É exatamente onde reside o cerne do tema trazido. Afinal, qual seria o enquadramento sindical das fintechs? Seriam as atividades realizadas por empresas similares ou conexas às atividades bancárias ou financeiras? Ou ainda por empresas ligadas ao ramo da tecnologia, ainda que aplicadas ao setor financeiro? 

Sob a ótica da Lei 4.595/1964 que dispõe sobre a Política e as Instituições Monetárias, Bancárias e Creditícias, são consideradas “instituições financeiras” a teor do disposto em seu artigo 17, para os efeitos da legislação em vigor, as pessoas jurídicas públicas ou privadas, que tenham como atividade principal ou acessória a coleta, intermediação ou aplicação de recursos financeiros próprios ou de terceiros, em moeda nacional ou estrangeira, e a custódia de valor de propriedade de terceiros.

Em entendimento similar, sob a ótica do entendimento emanado pela Súmula 55 do Tribunal Superior do Trabalho (TST), tem-se que “as empresas de crédito, financiamento ou investimento, também denominadas financeiras, equiparam-se aos estabelecimentos bancários para os efeitos do artigo 224 da CLT”.

Não obstante a equiparação das financeiras aos estabelecimentos bancários, o TST tem ainda, entendimento no sentido da equiparação dos empregados que trabalham no processamento de dados que presta serviço à bancos a função de bancário, conforme Súmula 239.

No entanto, embora existam entendimentos acerca de eventuais equiparações das instituições bancárias e ainda seus empregados, considerando o atual cenário das fintechs, não existem precedentes sobre o tema.

O entendimento do Poder Judiciário, nos poucos processos que envolvem o tema, os magistrados têm como premissa a avaliação efetiva da realidade da prestação do trabalho, bem como as características práticas das atividades exercidas no dia-a-dia de trabalho do empregado.

Tal entendimento carece de subsídios, o que acaba por ser prejudicial tanto ao empregador, como ao empregado.
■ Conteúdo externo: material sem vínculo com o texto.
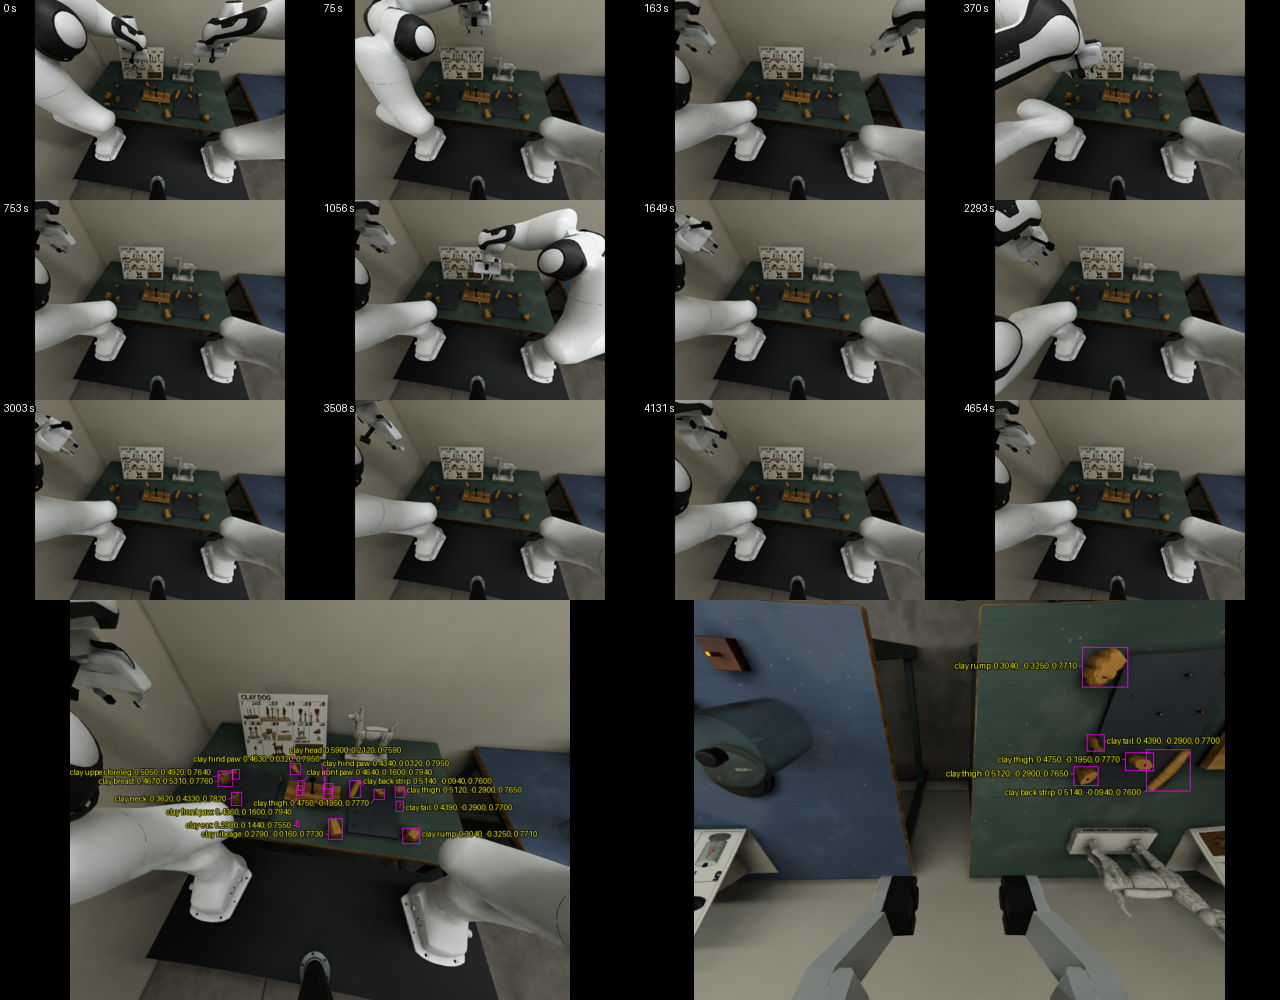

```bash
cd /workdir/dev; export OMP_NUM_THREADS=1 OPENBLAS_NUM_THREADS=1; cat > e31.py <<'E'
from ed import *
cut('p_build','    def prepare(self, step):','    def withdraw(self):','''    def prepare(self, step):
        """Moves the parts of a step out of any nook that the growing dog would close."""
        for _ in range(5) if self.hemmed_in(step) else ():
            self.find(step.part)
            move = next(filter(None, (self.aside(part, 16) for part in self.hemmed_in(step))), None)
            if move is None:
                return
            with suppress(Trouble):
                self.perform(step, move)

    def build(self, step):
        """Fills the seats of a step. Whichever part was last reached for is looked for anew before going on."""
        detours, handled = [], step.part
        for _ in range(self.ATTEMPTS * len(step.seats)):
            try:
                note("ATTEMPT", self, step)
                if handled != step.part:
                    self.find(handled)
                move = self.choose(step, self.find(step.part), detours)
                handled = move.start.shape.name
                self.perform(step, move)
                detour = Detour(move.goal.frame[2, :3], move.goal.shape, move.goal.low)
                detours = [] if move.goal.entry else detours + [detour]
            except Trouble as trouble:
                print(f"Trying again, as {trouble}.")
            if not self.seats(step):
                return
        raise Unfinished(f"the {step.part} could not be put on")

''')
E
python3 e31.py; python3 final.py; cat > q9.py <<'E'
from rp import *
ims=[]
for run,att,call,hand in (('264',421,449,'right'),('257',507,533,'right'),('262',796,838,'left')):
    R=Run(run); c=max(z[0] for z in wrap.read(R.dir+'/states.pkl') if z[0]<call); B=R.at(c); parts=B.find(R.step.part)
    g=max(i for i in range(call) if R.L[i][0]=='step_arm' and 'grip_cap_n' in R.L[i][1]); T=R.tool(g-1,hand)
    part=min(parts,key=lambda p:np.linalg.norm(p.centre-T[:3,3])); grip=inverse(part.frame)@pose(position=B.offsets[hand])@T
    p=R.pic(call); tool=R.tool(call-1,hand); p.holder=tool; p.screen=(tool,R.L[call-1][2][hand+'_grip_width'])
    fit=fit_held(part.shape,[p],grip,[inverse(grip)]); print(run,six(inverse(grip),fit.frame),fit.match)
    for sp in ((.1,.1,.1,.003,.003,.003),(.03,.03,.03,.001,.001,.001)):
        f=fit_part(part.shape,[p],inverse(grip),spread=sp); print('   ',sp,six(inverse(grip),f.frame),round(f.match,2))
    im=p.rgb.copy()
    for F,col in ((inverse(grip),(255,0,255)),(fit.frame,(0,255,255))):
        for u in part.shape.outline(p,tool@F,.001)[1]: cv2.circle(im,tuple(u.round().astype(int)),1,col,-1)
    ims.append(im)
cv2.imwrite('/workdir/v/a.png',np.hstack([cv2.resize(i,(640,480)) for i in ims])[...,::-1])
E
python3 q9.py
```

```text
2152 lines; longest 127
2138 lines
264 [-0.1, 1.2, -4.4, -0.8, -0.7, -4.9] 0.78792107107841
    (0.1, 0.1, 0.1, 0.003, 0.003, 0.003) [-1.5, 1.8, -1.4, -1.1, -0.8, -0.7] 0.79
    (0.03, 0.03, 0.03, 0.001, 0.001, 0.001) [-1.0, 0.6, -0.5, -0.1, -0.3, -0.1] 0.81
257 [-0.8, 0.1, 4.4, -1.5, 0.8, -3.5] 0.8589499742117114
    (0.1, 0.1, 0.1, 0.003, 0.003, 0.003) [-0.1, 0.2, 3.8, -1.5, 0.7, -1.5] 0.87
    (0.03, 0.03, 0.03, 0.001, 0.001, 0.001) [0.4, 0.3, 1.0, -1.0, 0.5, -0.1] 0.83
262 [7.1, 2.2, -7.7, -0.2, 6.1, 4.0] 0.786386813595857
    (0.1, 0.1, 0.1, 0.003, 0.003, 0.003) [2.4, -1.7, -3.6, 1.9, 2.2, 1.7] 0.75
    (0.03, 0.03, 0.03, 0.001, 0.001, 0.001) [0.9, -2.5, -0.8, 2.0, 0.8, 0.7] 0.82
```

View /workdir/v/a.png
Existe a necessidade de uma avaliação específica de cada tipo de fintechs, bem como seu grupo de empregados, para que exista a possibilidade da definição de representação mais adequada a cada uma delas.

A título de exemplo, para que possamos entender tamanha complexidade, existem fintechs que operam como instituições de pagamento, crédito ou empréstimo, fintechs de gestão financeira, de crowdfunding, fintechs de investimentos de eficiência financeira, de seguros etc. Ou seja, dentro da própria categoria das fintechs, existem outras várias subcategorias, por assim dizer, o que acaba tornando ainda mais difícil eventual enquadramento sindical, dada as peculiaridades de cada tipo.

As várias modalidades de fintechs elencadas acima, já são circunstancias suficientes para demonstrar que não há uma regra padrão para eventual enquadramento sindical, na medida em que dentro de cada tipo de fintechs é possível que a atividade econômica desenvolvida varie a depender do tipo de instituição em análise.

Afinal, as fintechs são instituições financeiras ou empresas de tecnologia com operação financeira? Neste sentido é digna de nota a sentença proferida pelo Juízo da 4ª Vara do Trabalho de Anápolis/GO, que versa exatamente sobre isso:

“[…] Logo, do ponto de vista institucional e normativo a Reclamada não é banco, mas sim Instituição de Pagamento ou o que se convencionou chamar de FINTECH, cujo termo é resultado da junção das palavras ‘financial’ (financeiro) e ‘technology’ (tecnologia) – empresa que desenvolve inovações tecnológicas voltadas para o mercado financeiro, prestando serviços mais restritos que os bancos, mas sem a mesma garantia. Ou melhor, os bancos prestam todos os serviços de uma FINTECH, mas estas não prestam todos os serviços dos bancos.

[…]
O Direito Tutelar dos bancários teve origem histórica na complexidade dos controles bancários e na especificidade da contabilidade bancária, que era feita de forma manual, resultante em enorme desgaste físico e mental dos trabalhadores dos bancos e casas bancárias em razão da especial fidúcia que gozavam por parte dos banqueiros e enorme responsabilidade na guarda de recursos de terceiros, que hodiernamente não mais se justificam, ante a avançada tecnologia de controle e de apoio, sendo o setor bancário o mais avançado na informatização da economia, razão pela qual a aplicação de tais normas deve ser feita de forma restrita e não ampliativa, não se encontrando no serviço do Reclamante nenhuma similaridade com os bancários que ensejaram a criação do direito tutelar mencionado […]. (Grifado).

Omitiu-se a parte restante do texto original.